The project will eventually yield around 40 apartments while preserving the venue space and other retail on the ground floor, at 31 Pratt St.

Konover is working with the Capital Region Development Authority on that development, and a separate new build in East Hartford that would lead to 130 apartments on the Connecticut River. Konover says with the expansion of Pratt & Whitney, East Hartford is hot right now, and the development is planned on a familiar model for his firm.

“We’ve built a lot of three-story, multi-building, garden-style apartment communities. They are high end in terms of their finishes, and one of the key components which you’re seeing almost across the board in multifamily is that you’re providing an amenity package.”

That means incorporating a gym, community room and other features that allow the development to function as a community.

Right direction

Brian Zelman was a colleague of Greg Konover during his time at Konover Development, and now his own company Zelman Real Estate has engaged the Simon Konover Co. to manage some of the assets that he’s developing in partnership.

“He’s very savvy,” Zelman said of Konover. “There’s something to be said for generational real estate; being able to maintain that, staying true to the vision and having the discipline to stay strong cycle after cycle.
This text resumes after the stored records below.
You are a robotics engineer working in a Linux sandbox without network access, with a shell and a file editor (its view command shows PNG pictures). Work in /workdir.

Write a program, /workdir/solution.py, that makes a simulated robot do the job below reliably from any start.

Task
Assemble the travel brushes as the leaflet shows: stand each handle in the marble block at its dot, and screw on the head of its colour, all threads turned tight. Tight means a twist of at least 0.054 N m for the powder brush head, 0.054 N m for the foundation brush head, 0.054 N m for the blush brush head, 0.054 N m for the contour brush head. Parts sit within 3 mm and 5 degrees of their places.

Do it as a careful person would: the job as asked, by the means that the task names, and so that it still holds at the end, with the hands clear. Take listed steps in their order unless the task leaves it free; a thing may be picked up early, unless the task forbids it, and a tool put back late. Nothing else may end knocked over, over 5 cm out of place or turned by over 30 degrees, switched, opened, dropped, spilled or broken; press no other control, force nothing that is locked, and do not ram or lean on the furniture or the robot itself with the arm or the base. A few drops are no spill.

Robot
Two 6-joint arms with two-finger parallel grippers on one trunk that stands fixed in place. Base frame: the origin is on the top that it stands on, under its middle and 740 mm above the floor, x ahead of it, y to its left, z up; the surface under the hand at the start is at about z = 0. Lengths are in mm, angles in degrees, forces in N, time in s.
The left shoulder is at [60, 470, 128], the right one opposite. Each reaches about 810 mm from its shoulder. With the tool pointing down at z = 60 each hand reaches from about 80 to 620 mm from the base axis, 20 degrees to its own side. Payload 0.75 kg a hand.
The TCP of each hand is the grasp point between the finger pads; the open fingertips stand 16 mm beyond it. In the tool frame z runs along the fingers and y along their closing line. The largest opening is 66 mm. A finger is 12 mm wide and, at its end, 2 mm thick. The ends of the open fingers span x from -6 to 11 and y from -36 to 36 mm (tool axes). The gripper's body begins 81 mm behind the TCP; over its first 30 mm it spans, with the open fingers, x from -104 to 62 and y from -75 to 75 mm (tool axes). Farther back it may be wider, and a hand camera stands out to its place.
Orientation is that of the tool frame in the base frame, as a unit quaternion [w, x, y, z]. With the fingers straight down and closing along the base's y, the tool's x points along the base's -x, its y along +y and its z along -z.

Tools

And certainly Greg embodies the qualities that will carry that forward.”

He also notes the Konovers’ long reputation for philanthropy, which he says Greg is continuing.

“They’re extremely generous,” Zelman said. “It’s definitely a known and respected name in the community.”

Greg Konover says he has no plans for wholesale changes at his grandfather’s company as he takes the reins.

“My philosophy in general is, you don’t need to fix what’s not broken,” he said. “We’re certainly going to evaluate what the market is telling us and make changes based on that. But we’re headed in the right direction already, and we’ve been headed in that direction for a while.”